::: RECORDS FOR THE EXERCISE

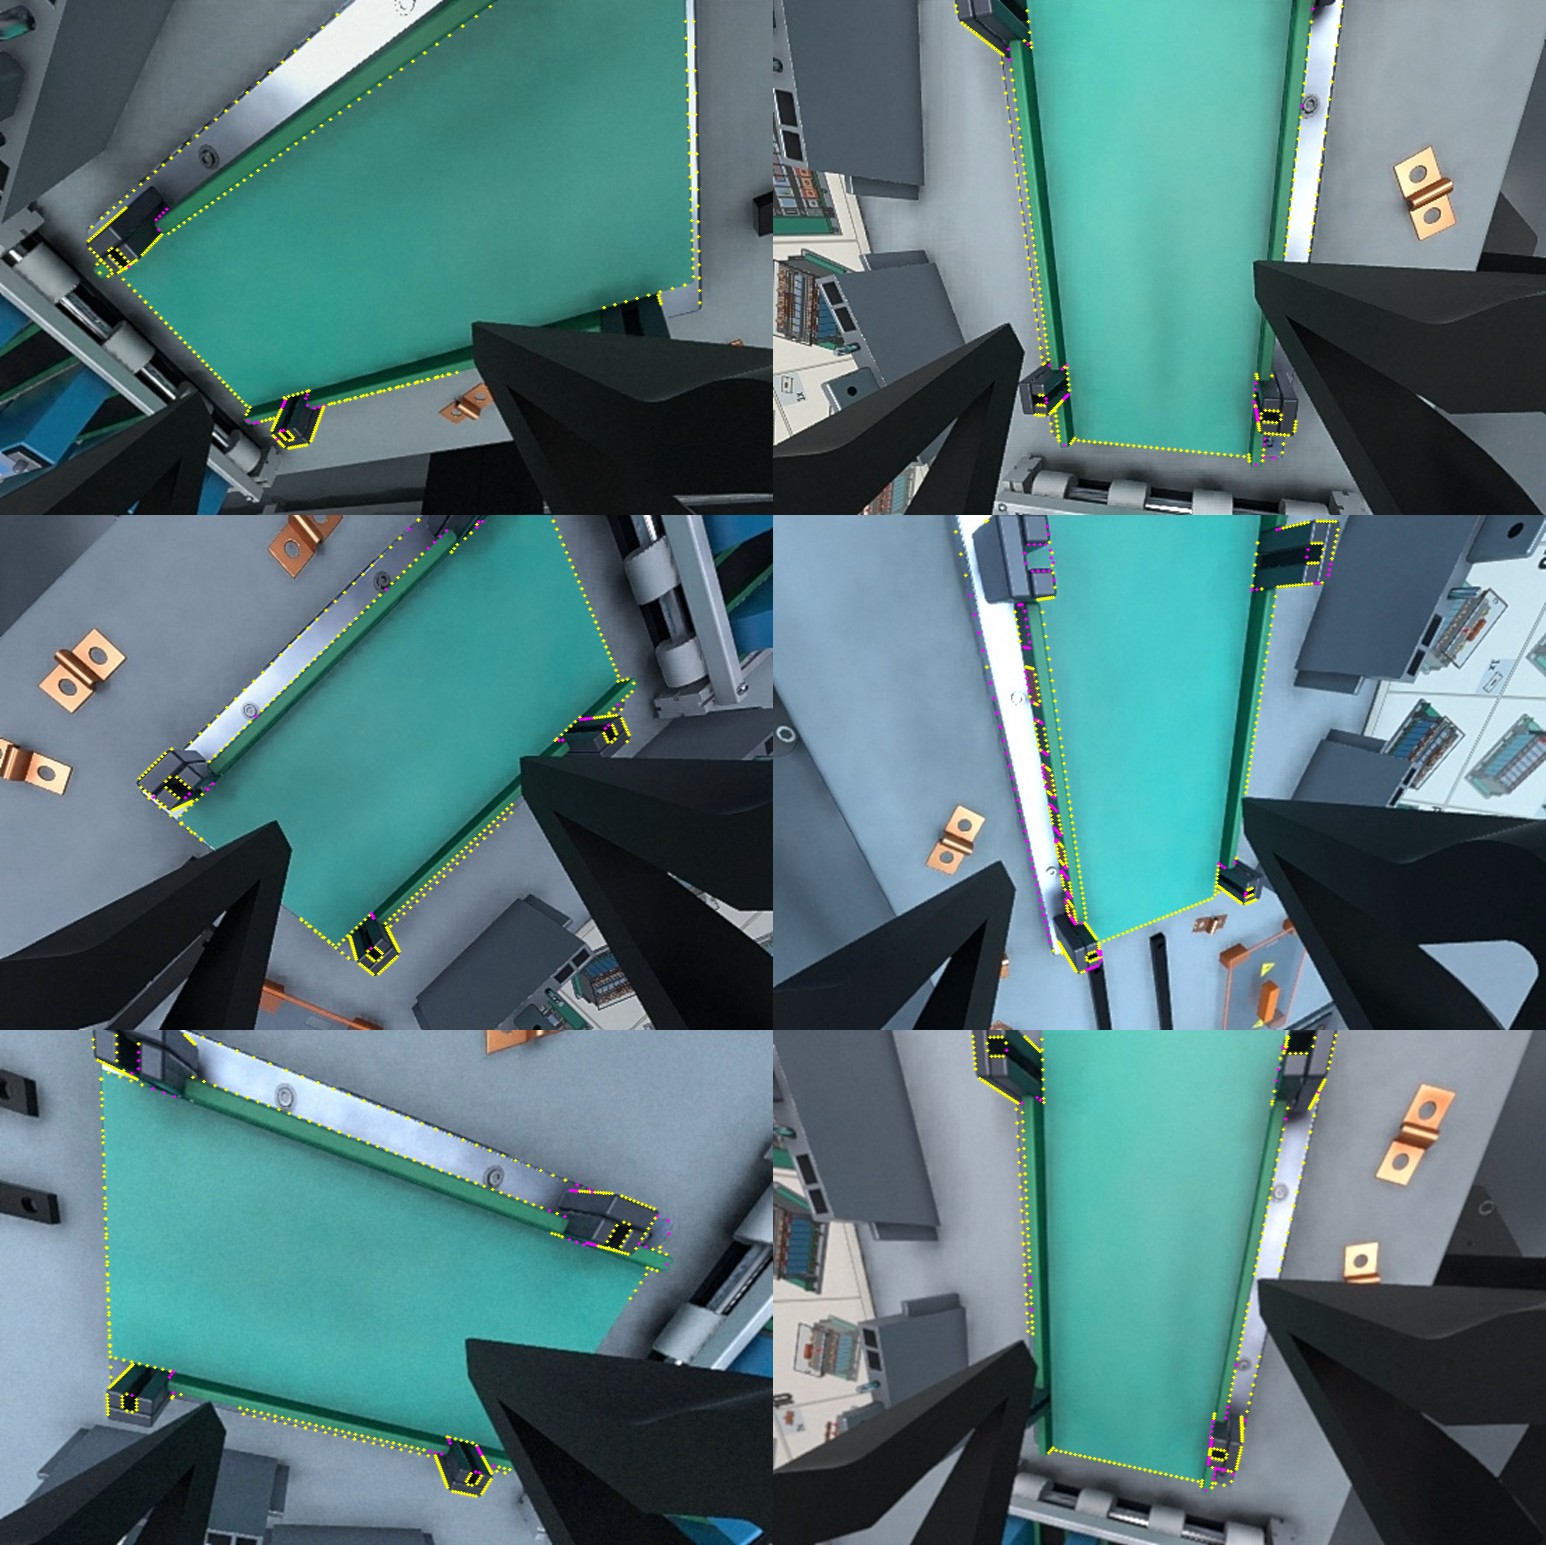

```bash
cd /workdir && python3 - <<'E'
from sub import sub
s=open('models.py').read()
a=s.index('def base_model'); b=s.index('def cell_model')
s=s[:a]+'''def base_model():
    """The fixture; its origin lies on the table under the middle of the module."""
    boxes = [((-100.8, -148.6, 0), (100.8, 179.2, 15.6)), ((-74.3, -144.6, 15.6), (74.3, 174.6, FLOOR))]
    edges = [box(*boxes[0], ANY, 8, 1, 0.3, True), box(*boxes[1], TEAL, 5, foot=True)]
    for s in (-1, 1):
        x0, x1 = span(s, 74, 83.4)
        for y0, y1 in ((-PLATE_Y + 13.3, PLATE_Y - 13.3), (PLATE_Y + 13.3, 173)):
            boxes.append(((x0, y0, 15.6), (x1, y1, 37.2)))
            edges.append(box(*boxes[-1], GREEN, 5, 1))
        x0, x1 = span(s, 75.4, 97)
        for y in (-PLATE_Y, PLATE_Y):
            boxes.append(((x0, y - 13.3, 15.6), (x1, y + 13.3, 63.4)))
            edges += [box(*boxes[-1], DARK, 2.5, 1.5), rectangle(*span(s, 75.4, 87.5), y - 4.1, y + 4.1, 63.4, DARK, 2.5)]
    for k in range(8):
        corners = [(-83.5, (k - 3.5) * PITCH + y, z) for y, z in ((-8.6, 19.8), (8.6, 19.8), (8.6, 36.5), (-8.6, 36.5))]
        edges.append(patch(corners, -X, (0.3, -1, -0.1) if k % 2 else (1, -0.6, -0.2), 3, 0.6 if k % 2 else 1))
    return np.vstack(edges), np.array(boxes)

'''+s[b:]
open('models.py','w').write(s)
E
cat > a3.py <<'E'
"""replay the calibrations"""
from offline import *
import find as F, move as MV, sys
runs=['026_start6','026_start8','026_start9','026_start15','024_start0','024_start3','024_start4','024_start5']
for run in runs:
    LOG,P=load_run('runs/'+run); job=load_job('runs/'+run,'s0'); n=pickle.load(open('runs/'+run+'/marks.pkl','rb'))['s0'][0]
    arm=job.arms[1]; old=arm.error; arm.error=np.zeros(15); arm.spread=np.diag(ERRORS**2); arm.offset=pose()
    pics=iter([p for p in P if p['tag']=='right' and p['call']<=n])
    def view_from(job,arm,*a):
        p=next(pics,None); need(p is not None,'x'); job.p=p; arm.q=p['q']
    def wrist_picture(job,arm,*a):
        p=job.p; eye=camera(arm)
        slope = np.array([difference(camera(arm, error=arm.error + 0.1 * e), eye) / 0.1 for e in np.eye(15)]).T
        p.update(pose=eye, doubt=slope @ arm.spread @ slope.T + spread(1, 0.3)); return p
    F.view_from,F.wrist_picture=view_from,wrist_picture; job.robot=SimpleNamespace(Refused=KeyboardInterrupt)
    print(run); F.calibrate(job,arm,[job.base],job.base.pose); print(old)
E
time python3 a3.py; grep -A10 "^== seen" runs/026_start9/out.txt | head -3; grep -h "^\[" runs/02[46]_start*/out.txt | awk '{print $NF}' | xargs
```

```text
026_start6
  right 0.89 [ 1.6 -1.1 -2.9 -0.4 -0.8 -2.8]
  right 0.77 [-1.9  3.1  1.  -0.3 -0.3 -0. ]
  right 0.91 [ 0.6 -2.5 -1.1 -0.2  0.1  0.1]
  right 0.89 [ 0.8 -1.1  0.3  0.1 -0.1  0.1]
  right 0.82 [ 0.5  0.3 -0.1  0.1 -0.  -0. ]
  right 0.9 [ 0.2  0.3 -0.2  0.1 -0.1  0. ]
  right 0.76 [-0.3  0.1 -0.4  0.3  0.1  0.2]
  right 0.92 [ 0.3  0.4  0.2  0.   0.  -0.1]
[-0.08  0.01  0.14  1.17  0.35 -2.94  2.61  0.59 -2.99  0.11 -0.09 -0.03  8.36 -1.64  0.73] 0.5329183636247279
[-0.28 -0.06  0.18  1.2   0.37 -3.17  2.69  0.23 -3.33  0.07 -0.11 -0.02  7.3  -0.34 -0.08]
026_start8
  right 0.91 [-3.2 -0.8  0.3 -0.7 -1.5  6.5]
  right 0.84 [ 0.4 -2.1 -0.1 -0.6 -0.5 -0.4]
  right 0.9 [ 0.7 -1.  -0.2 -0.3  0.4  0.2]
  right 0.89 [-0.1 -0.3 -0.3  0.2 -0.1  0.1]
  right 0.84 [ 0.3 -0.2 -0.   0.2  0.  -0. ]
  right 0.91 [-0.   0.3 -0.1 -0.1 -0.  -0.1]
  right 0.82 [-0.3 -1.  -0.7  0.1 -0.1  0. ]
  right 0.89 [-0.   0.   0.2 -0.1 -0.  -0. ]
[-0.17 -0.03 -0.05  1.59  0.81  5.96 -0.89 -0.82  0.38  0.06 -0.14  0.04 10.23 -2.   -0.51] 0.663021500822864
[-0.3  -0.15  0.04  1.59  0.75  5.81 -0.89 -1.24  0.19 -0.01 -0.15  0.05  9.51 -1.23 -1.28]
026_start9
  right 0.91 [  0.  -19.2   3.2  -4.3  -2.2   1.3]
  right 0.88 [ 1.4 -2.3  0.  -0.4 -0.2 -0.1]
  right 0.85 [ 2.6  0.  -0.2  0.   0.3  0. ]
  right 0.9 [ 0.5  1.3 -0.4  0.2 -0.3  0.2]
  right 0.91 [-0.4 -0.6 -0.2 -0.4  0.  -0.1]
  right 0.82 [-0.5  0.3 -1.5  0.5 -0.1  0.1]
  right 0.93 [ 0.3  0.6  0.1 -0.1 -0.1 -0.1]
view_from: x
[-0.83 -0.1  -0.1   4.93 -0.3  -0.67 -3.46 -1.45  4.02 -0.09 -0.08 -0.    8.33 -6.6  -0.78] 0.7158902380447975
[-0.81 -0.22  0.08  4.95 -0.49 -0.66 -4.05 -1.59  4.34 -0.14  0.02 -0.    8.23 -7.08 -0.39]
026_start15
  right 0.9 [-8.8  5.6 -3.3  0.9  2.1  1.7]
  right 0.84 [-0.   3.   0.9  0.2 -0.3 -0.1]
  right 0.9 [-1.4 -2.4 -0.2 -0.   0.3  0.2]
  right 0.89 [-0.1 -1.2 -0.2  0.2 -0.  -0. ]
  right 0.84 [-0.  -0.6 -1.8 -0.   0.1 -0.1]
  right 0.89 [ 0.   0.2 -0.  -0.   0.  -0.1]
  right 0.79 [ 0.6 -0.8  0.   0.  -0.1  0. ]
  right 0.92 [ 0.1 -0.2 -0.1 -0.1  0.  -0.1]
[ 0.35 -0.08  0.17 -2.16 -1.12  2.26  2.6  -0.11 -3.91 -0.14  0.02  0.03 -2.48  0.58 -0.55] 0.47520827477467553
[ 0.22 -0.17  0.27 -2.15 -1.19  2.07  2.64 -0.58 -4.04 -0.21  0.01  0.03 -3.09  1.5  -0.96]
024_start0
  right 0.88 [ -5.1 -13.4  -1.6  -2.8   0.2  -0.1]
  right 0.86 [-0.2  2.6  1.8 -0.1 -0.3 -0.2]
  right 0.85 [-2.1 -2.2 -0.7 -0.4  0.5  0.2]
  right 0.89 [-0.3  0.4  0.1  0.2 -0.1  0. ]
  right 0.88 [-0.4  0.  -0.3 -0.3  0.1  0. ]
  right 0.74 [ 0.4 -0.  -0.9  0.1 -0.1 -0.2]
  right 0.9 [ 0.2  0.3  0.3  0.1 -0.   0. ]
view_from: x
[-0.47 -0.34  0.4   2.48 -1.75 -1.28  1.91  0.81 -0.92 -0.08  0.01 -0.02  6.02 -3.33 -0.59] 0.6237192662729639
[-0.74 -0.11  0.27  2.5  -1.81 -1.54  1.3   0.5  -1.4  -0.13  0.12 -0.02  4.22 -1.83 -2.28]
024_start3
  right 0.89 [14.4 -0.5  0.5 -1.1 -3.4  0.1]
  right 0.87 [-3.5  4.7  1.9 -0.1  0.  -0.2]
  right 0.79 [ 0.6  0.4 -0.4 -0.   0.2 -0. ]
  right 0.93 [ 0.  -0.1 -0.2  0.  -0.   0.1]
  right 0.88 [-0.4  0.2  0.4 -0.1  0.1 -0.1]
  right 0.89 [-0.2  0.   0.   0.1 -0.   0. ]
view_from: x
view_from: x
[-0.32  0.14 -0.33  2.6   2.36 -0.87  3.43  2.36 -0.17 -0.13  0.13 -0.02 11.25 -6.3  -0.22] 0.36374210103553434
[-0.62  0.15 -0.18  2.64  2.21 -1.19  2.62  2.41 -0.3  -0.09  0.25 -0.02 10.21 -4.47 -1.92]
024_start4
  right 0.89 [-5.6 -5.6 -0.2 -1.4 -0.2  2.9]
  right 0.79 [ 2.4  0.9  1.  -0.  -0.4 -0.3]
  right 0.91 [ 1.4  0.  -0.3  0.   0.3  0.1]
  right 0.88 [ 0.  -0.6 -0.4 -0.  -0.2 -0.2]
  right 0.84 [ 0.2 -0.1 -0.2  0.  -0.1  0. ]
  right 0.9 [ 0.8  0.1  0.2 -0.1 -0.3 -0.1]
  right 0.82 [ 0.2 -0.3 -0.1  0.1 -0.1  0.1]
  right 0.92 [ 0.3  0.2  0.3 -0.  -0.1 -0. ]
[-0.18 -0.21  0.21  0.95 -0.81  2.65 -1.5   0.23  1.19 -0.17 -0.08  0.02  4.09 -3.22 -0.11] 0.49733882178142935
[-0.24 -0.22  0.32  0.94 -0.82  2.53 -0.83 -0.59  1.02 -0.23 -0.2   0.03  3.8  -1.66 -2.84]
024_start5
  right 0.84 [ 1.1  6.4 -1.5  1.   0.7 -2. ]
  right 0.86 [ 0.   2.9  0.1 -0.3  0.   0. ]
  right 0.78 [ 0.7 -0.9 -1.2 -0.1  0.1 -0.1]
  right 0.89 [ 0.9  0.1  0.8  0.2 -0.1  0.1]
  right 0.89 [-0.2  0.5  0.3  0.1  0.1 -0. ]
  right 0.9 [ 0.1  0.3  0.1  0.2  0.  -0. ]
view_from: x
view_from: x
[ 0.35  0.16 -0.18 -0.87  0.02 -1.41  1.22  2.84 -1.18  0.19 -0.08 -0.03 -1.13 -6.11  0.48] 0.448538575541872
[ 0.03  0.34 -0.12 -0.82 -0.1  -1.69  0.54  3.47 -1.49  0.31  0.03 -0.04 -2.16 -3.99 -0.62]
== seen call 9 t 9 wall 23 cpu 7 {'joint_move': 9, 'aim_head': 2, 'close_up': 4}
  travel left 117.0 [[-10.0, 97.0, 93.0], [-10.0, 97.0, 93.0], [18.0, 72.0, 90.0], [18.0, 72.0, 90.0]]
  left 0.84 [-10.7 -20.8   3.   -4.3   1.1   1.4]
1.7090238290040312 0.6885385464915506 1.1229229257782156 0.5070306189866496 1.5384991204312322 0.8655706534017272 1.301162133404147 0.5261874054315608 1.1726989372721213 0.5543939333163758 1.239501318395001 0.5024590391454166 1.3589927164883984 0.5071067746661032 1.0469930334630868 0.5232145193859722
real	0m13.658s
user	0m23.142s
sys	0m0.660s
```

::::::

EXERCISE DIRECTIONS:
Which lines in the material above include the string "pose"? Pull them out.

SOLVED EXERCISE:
    arm=job.arms[1]; old=arm.error; arm.error=np.zeros(15); arm.spread=np.diag(ERRORS**2); arm.offset=pose()
        p.update(pose=eye, doubt=slope @ arm.spread @ slope.T + spread(1, 0.3)); return p
    print(run); F.calibrate(job,arm,[job.base],job.base.pose); print(old)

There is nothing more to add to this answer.